めずらしいことに,単独英字や連字は含まれておらず,コードグループに1〜9の数字を付して使用する文字を表した.2字以上を使う場合は左肩の数字で先頭からの削除字数を表し,右肩の数字で末尾からの削除字数を表し,下線を付した場合はコードグループが表す単語全体を使う.(p.148-149)
p.151の図7に実例があるが,冒頭は次のようになっている(単語の終わりを示す一重下線と二重下線は区別していない).
ウィルヘルミナはコードグループの使い方も工夫した.コードブックが収録しているのは334までなのだが,3732(due de York;37 (due), 32 (York)より),6922(Prince of Orange;69 (prince), 22 (Orange)より)などの数字を入れるのである.(p.150)
この暗号は1795年9月から1802年まで使用された(p.149).
この暗号は太子フレデリックから姉のルイーゼ公妃(ブラウンシュヴァイク公妃)への手紙やスタムフォルト将軍(フレデリック(Wikipedia)の軍事教育係)の手紙にも使われた.(p.152)
このハンプトンコート暗号のプロトタイプのような暗号が,1793年,1794年に総督一家が太子フレデリックと連絡するのに使われていた.詩の各語(若干の語を補足してある)に順に番号を付けておき,載っていない単語の音節は,コードグループが表す単語のうち何番目の文字を使うか,または何文字を省略するかを示すことで表された.(p.154; p.35, Fig.4, Fig.5)たとえばet=95は登録されているが,étéは登録されていないので,le=35の2文字目を使うという意味でe=352を付け足す.dreであれば,64=Fredericの第4,2,3文字を拾うという意味で64423とする.54/1は54=d'unの末尾の1字を削除してduを表し,2/65はLe Ducの先頭2文字を削除してducを表す.
また,よく知られている書籍暗号との共通性もあり,ウィルヘルミナがそうした先行例から着想を得た可能性はあるが,コードの語彙を書籍暗号に利用するという点は書籍が特定される危険がない点で優れている.ハンプトンコート暗号の方式が刊行物に記載されるのは後年のKlüber, Kryptographik (1809)が初めてとなる.
上記の「ハンプトンコート暗号」が亡命中の主要な暗号であったが,他の暗号も使われた.
オランダ軍の残りとの連絡にはミラボー暗号(アルファベットを4〜5行に分けて書き,何行目の何文字めかを分数の形で示す)の変形が使われたという.(p.35)
ハーグの友人たちとは,バタヴィア政府を「夫人たち」,共和国を「農場」,革命を「商売」と言い換えるなどした暗号が使われた.(p.35)イギリスの名誉革命後にジャコバイトもよく使った方式である.

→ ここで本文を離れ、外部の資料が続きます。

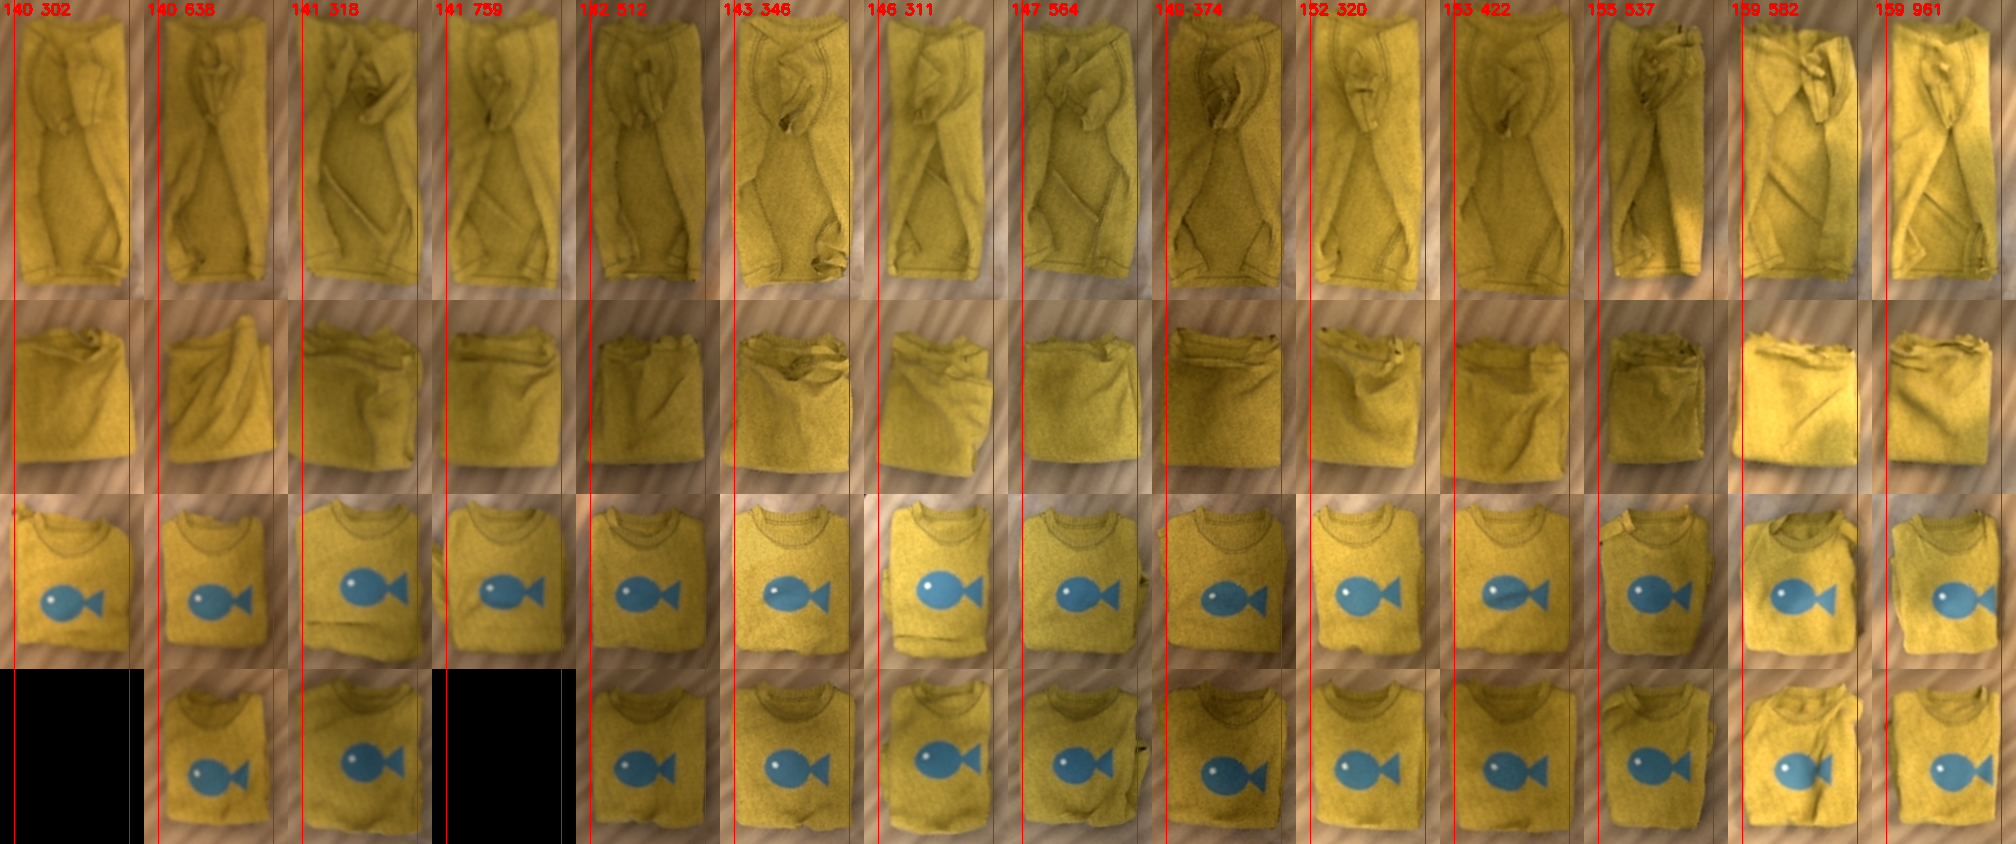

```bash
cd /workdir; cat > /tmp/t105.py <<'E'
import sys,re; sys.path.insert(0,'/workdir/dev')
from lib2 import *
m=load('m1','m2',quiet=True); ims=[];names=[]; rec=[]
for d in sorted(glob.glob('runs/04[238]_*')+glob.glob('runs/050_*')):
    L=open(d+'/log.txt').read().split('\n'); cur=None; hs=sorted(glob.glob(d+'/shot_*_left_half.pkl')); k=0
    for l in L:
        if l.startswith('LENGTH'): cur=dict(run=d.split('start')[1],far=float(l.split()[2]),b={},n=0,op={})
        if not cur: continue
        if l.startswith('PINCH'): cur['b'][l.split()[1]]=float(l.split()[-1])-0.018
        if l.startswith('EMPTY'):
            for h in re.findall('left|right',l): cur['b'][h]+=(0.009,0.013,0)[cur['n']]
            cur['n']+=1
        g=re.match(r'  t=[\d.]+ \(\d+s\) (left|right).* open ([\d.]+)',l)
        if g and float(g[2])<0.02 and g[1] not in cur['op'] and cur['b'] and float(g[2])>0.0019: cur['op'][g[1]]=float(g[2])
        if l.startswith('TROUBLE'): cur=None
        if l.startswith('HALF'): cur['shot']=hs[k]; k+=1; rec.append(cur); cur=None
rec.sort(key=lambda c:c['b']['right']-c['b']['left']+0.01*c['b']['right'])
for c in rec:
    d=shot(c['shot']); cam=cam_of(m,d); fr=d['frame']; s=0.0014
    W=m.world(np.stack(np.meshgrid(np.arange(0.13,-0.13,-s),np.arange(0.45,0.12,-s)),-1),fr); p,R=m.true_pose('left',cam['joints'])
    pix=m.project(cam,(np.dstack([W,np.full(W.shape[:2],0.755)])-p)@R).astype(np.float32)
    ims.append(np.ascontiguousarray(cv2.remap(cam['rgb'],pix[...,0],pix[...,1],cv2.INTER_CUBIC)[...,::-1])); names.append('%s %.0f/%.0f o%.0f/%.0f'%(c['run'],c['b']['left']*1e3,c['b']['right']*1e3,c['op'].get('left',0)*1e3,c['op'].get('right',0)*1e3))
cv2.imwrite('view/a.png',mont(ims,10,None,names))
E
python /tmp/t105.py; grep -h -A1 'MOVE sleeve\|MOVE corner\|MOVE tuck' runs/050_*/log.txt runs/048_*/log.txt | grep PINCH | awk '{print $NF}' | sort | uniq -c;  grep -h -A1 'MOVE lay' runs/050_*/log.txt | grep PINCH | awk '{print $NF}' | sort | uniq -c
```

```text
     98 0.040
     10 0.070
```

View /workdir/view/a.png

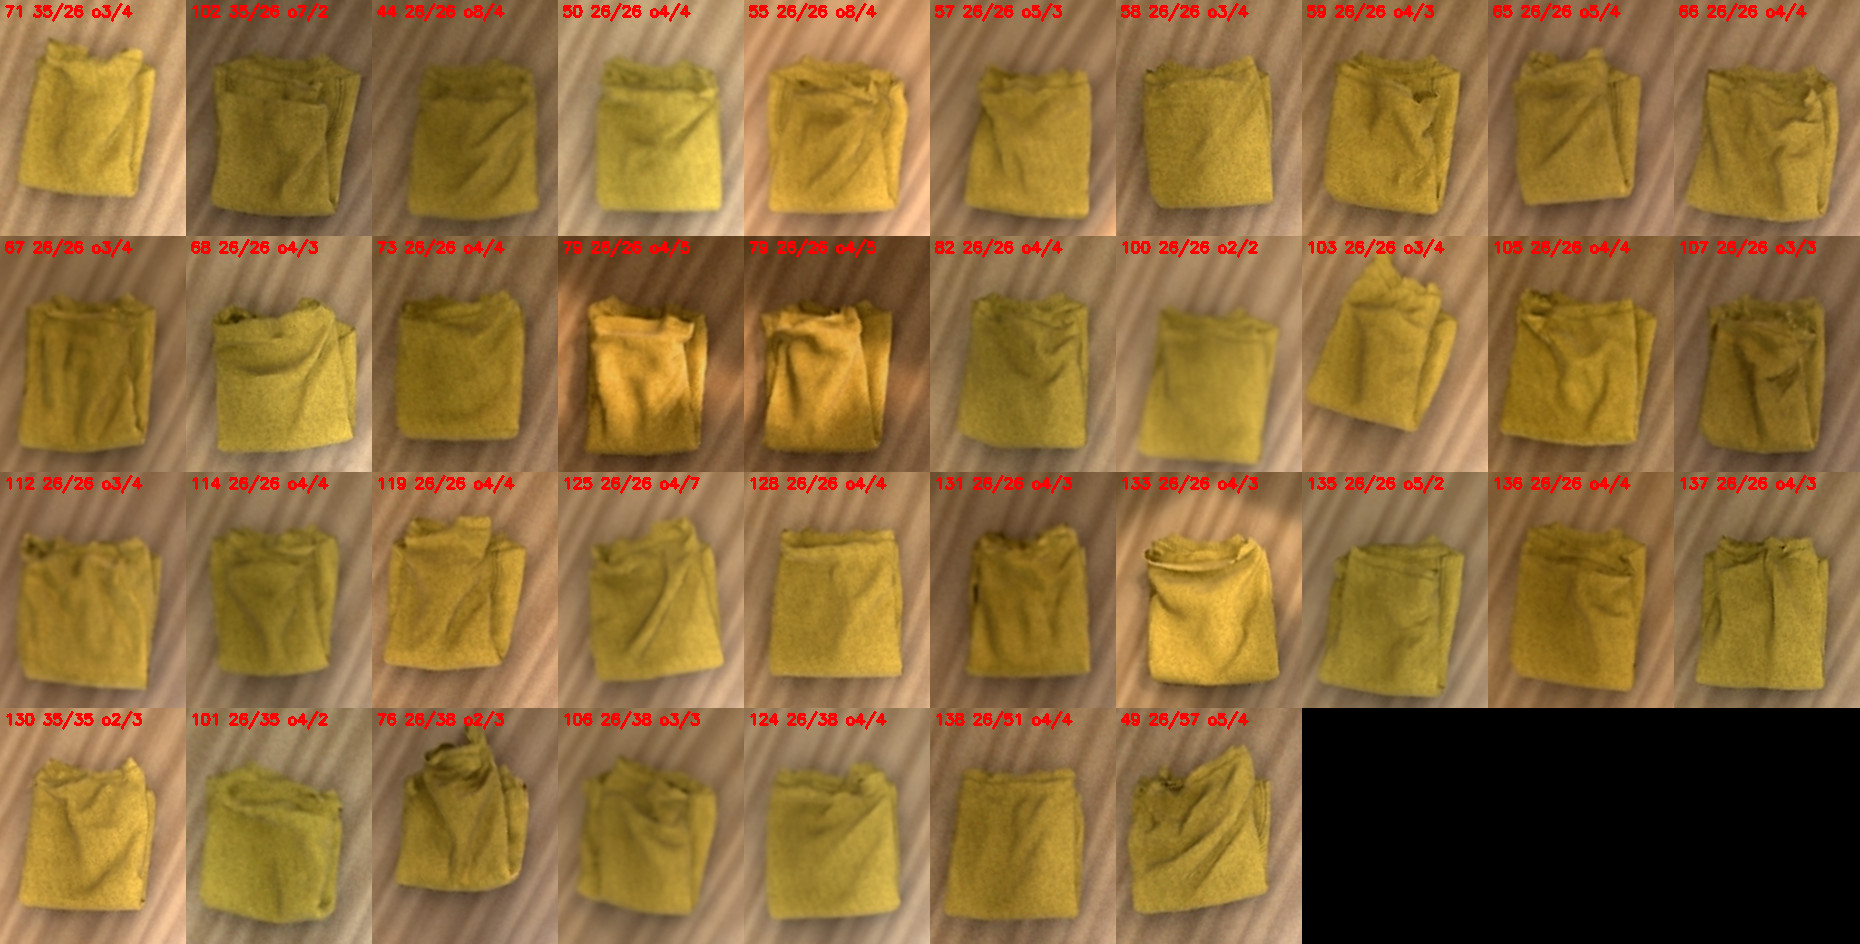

1800年ごろの亡命宮廷の関心はイギリスとの講和を目指したスパーン(Alexander van Spaen (Wikipedia))の交渉にあった.(p.149)オランダはフランスの対英戦争に組み込まれていたが,負担が重く,中立を目指していた.そのためにはフランスの進駐軍に退去してもらって,やはり中立だったプロイセン兵に主要都市を固めてもらうというのが現実的な路線であり,共和国政府はイギリスともプロイセンとも関係の深いオラニエ家の協力を求めるため,バタヴィア共和国への忠誠は拒んだものの,共和国転覆の動きには加わっていなかったスパーンに白羽の矢を立てたのだった.スパーンはオラニエ家ともプロイセン家ともコネがあった.スパーンは1800年春にイギリスに渡り,オラニエ家の仲介でイギリス政府と接触した.(p.163-164)その後スパーンはベルリンにわたって交渉したが,1800年7月になると,ナポレオン・ボナパルト将軍のイタリアでの勝利のため,フランス政府は講和を急ぐ理由がなくなってしまい,結局講和は1802年のアミアンの和約を待つことになる.
ベルリンからのスパーンの手紙は,12×16の一種の回転グリルを使っていた(p.169, 172-181).なお,ウィレム5世の文書からは,1745年に書かれたと思われる,16×16の回転グリルを使った暗号文も発見されている(p.106-118).
ウィレム5世は1806年に没し,ナポレオン没落後の1815年,太子ウィレムが初代オランダ国王ウィレム1世として即位する.